L’actualité de l’UCL

Journées d’été rouge et noir 2021

Version imprimable de cet article Version imprimable


La période estivale a été détendue mais productive pour l’Union communiste libertaire, avec l’enchaînement de deux événements importants. Du 25 juillet au 1er août se sont tenues les Journées d’été rouge et noir à Bécours (Aveyron). Un mois plus tard s’est tenu le Ier congrès fédéral de l’organisation, initialement prévu fin mai, mais déplacé, du fait de la 3e vague de Covid, du 28 au 30 août à Fougères (Ille-et-Vilaine). Nous en parlerons dans le numéro d’octobre.

Chaque année, les Journées d’été rouge et noir sont un temps fort de rencontre, de formation et de débat (non décisionnel) pour les militantes et militants de l’UCL, et pour les Ami·es et abonné·es à Alternative libertaire qui souhaitent y participer. Après l’annulation de l’édition 2020 pour cause de Covid, on attendait avec impatience ce moment, dans le cadre magnifique du hameau de Bécours, et en complète autogestion.

Chaque jour, afin qu’il y en ait pour tous les goûts, plusieurs ateliers étaient proposés en simultané, qui pouvaient relever de la formation (analyse féministe matérialiste, entraînement à la prise de parole en public…), de l’échange de pratiques (syndicalisme, antirépression, animation d’un groupe UCL…), du débat (ruralité, municipalisme...) ou de la conférence (histoire, Kurdistan, Kanaky, Palestine, Algérie…).

Puis, de 16 heures à 18 heures, c’était l’assemblée plénière, rassemblant tout le monde autour d’un thème politique d’actualité, souvent avec une ou un invité extérieur : «  Nucléaire, comment s’en sortir  ?  », «  L’unification du syndicalisme de lutte, une perspective  ?  », «  Contre l’islamophobie, comment agir et avec qui  ?  », «  Climat, effondrement ou révolution  ?  », «  Bilan de la campagne féministe de l’UCL et perspectives  », «  Crise sanitaire, riposte sociale et anticapitaliste  ». Au total, plus d’une quarantaine d’animations avaient été préparées.
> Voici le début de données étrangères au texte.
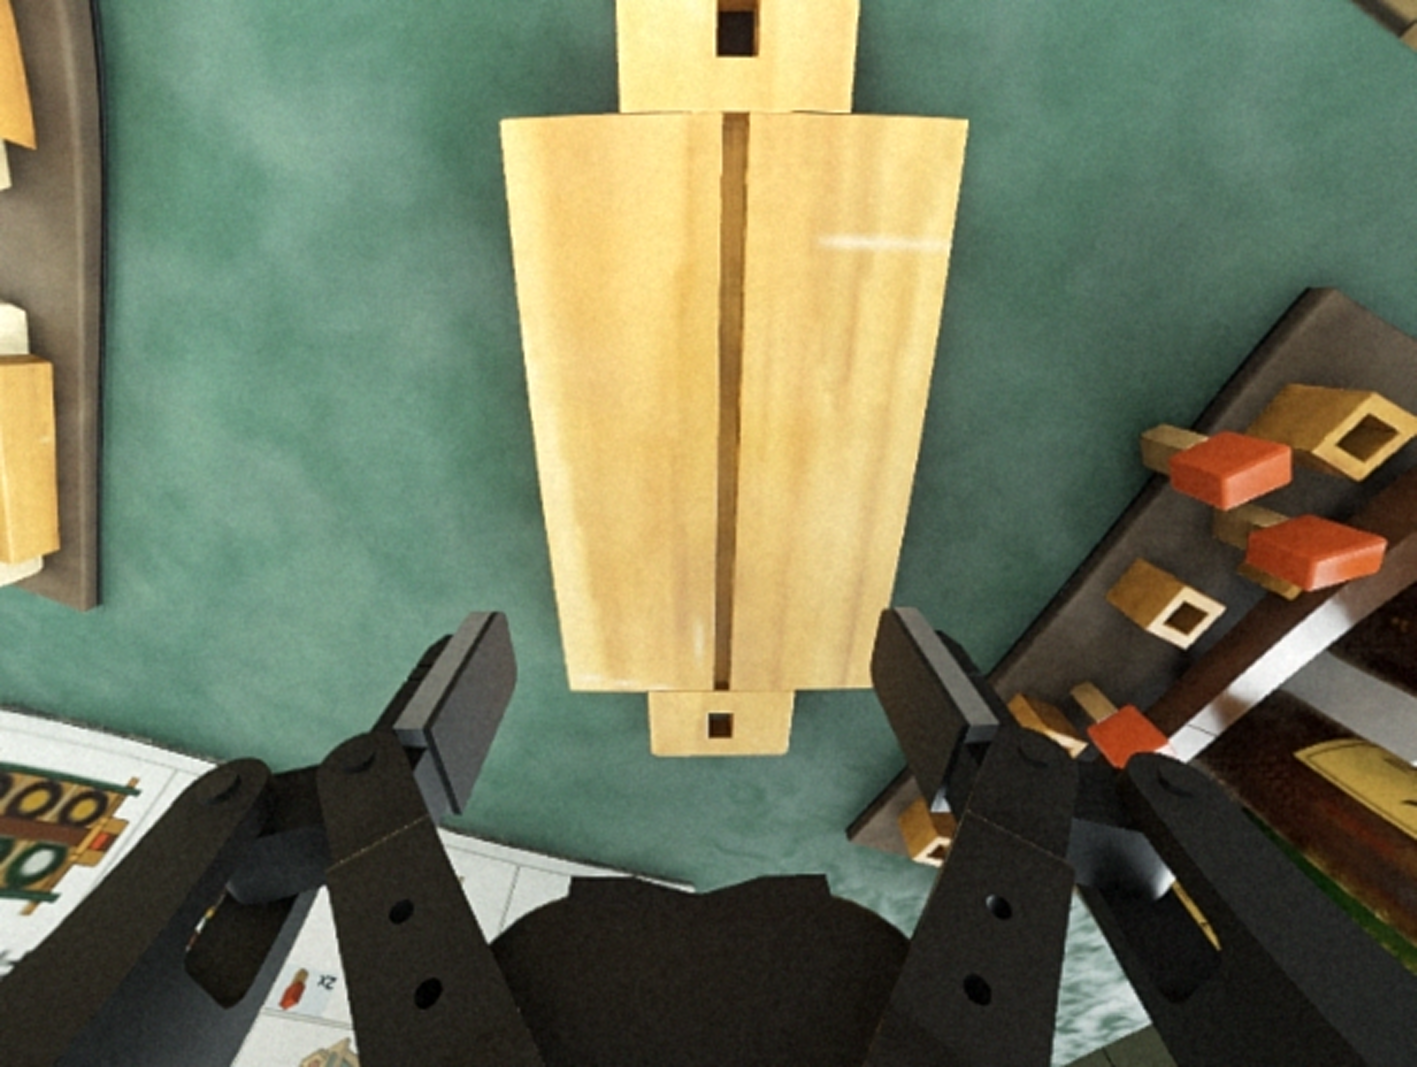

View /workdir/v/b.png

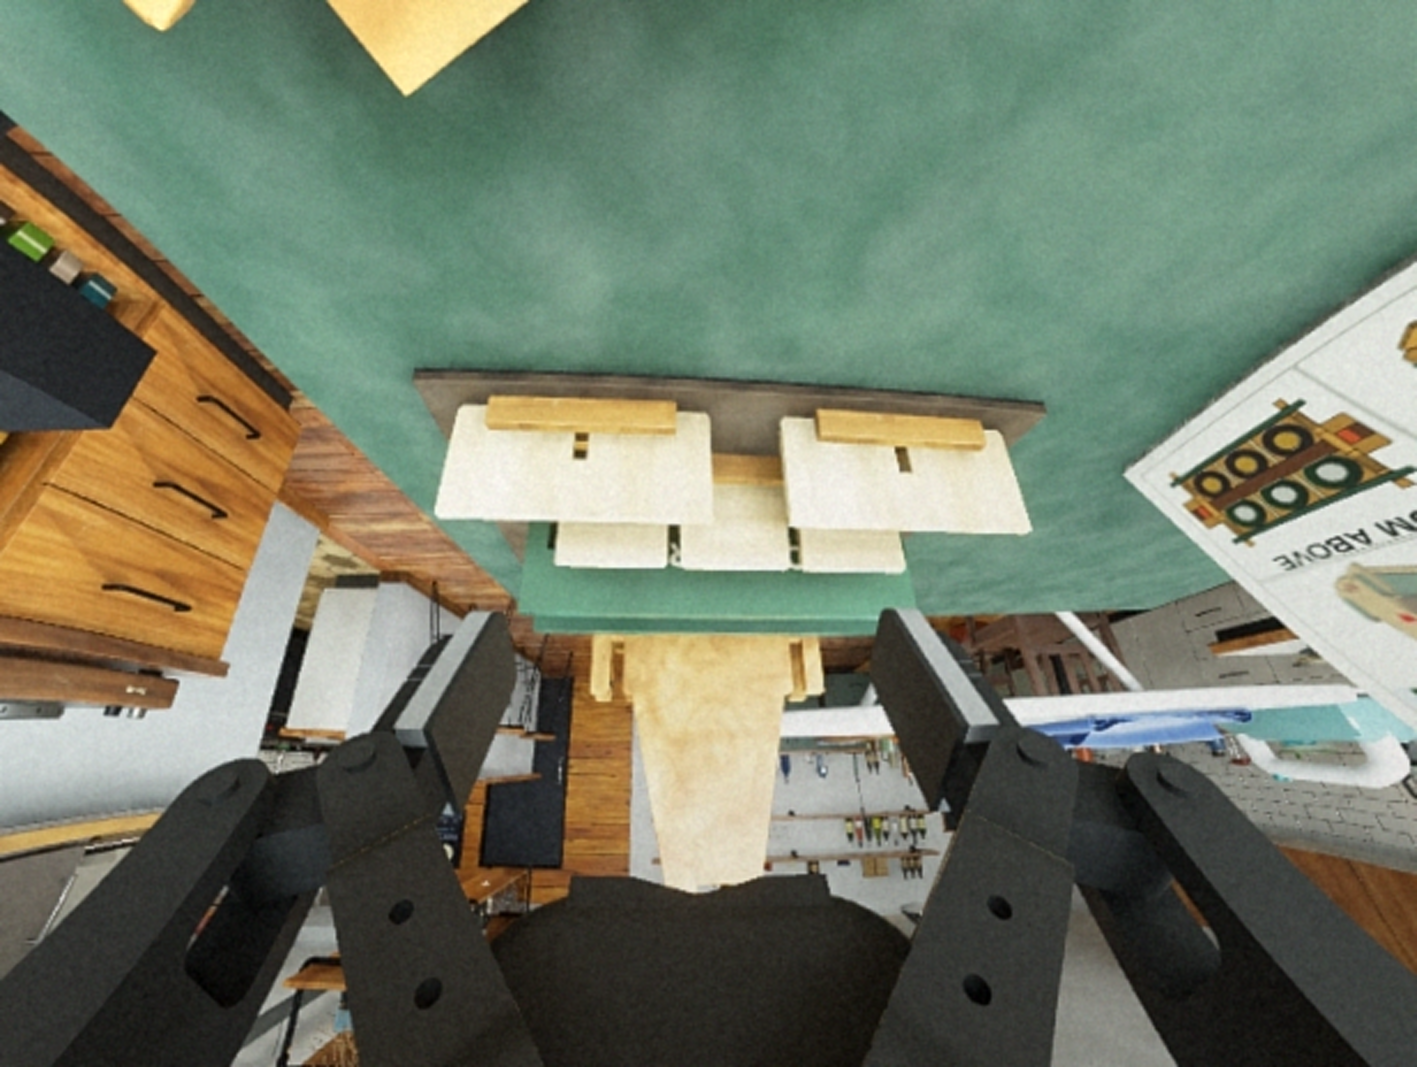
Et malgré ce programme roboratif, il se trouvait encore des groupes pour improviser, dans les interstices, des réunions de calage sur tel ou tel sujet  !

En soirée, on sentait davantage le besoin de trinquer et de se lâcher… et ça a été le cas notamment avec la soirée dansante et avec la soirée-jeu « La bande-son de la révolution », un blind-test autour des chants qui ont marqué l’histoire des luttes d’émancipation – de Hijos del Pueblo (Révolution espagnole) à Cerxa Sorese (hymne de la guérilla kurde) en passant par Grândola, Vila Morena (révolution des Œillets) ou El pueblo unido jamás será vencido (Chili antifasciste)… Évidemment tout cela s’est terminé par des poings dressés et une Internationale à tout rompre… Comment pouvait-il en être autrement ?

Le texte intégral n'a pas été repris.